Article 1 : La requête susvisée présentée par M. Christian Lesecq est rejetée…

Délibéré, en la même formation qu’à l’audience le 17 janvier 2002. »

On voit bien ici dans la pratique le peu de cas qu’un tribunal administratif fait de textes fondamentaux.
Mais dans le jugement qui précède, le Tribunal va jusqu’à tronquer le texte de la loi !

Le texte complet de l’article L 281 est le suivant :

« Les contestations relatives au recouvrement des impôts, taxes, redevances et sommes quelconques dont la perception incombe aux comptables doivent être adressées à l’administration dont dépend le comptable qui exerce les poursuites.

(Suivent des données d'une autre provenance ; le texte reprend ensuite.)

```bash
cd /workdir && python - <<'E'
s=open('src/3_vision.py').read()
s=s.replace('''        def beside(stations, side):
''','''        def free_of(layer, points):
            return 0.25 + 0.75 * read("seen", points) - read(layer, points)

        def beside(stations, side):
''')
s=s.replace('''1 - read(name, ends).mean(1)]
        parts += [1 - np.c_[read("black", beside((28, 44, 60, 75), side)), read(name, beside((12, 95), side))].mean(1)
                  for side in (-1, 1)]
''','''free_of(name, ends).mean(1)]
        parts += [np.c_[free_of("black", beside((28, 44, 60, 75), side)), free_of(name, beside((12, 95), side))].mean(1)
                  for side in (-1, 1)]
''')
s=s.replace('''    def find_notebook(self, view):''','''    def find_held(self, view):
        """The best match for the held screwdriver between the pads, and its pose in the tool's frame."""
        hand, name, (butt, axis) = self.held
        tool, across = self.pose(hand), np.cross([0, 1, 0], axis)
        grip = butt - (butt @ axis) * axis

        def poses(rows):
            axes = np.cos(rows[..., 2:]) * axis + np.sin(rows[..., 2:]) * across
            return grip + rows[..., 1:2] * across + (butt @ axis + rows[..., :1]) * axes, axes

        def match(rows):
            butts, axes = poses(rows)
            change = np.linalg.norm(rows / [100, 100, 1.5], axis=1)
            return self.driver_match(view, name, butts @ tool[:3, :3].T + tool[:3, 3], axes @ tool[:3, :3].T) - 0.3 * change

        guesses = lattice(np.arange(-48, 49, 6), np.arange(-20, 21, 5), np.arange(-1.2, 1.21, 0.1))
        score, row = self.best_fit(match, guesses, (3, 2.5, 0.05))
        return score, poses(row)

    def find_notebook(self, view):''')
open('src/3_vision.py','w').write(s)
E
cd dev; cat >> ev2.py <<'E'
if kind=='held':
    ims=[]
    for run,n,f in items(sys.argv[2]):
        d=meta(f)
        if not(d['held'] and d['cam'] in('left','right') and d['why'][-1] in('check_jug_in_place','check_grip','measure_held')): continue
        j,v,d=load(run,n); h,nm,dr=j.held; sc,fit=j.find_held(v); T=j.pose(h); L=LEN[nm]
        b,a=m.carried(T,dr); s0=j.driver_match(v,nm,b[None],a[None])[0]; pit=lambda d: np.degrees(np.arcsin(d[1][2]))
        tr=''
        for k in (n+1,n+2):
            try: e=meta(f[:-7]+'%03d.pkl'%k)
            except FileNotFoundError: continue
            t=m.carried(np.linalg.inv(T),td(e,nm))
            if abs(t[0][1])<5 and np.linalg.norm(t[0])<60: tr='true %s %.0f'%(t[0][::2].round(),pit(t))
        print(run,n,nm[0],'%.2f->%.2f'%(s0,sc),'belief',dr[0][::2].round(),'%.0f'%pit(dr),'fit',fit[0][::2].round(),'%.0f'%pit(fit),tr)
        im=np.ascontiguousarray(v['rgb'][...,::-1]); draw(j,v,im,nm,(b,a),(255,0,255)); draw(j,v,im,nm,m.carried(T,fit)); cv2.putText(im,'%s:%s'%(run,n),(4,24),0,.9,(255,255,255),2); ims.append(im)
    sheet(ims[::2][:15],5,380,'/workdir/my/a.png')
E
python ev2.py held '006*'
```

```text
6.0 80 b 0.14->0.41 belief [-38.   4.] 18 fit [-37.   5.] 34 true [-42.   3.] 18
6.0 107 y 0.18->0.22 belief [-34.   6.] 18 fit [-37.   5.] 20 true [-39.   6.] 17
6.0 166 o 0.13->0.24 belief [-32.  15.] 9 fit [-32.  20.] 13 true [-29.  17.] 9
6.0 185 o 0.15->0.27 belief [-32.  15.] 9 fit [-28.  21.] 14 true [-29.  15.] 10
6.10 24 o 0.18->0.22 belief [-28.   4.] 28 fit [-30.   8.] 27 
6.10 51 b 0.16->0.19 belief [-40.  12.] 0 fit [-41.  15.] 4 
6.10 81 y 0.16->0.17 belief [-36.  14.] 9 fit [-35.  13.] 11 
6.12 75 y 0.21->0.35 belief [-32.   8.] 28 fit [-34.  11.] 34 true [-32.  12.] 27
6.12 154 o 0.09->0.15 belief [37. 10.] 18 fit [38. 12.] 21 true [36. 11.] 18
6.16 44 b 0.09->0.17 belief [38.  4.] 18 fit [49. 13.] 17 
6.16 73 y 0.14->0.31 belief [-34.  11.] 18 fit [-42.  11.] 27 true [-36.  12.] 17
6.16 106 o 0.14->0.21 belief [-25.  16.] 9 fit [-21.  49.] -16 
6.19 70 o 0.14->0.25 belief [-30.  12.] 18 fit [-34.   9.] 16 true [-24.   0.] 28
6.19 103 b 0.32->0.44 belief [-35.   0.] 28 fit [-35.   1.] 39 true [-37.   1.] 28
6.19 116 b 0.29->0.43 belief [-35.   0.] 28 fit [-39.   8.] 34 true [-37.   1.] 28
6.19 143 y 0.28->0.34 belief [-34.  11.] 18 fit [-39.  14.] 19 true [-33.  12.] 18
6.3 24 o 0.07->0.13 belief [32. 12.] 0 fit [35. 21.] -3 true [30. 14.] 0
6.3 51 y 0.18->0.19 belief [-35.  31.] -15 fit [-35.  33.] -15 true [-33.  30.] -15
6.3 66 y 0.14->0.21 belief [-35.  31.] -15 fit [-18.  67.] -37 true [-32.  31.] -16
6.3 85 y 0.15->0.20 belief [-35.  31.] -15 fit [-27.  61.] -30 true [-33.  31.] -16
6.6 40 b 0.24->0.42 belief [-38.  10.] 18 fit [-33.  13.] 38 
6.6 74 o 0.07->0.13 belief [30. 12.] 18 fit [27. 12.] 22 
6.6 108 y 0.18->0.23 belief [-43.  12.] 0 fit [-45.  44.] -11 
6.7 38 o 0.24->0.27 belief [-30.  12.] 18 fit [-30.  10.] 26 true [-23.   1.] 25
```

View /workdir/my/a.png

Les contestations ne peuvent porter que :

1° Soit sur la régularité en la forme de l’acte ;

2° Soit sur l’existence de l’obligation de payer, sur le montant de la dette compte tenu des paiements effectués, sur l’exigibilité de la somme réclamée, ou sur tout autre motif ne remettant pas en cause l’assiette et le calcul de l’impôt.

Les recours contre les décisions prises par l’administration sur ces contestations sont portés, dans le premier cas, devant le juge de l’exécution dans le second cas, devant le juge de l’impôt tel qu’il est prévu à l’article L.199.3. »

Le lecteur ne pourra que constater que le Tribunal administratif de Caen a omis en citant les dispositions de l’article L. 281 le membre de phrase « tout autre motif ne remettant pas en cause l’assiette et le calcul de l’impôt ». Or c’est précisément sur ce membre de phrase qu’était fondé le recours au tribunal !

Et qui plus est, le texte précise clairement qu’une contestation fondée sur « tout autre motif ne remettant pas en cause l’assiette et le calcul de l’impôt » est de la compétence du juge de l’impôt, c’est à dire du tribunal administratif dans le cas présent.

Mais le Tribunal de Caen décide superbement que la contestation qui lui est soumise « n’est pas en tout état de cause, au nombre de celles qui peuvent être accueillies par la juridiction administrative en application des dispositions de l’article L 281 du livre des procédures fiscales ».

Le Tribunal n’a pas lu le texte de l’article L. 281. Ou, s’il l’a lu, c’est encore plus grave : il en a tronqué le texte !

On sait que la Convention Européenne prime les lois internes mais le Tribunal administratif de Caen n’en a cure.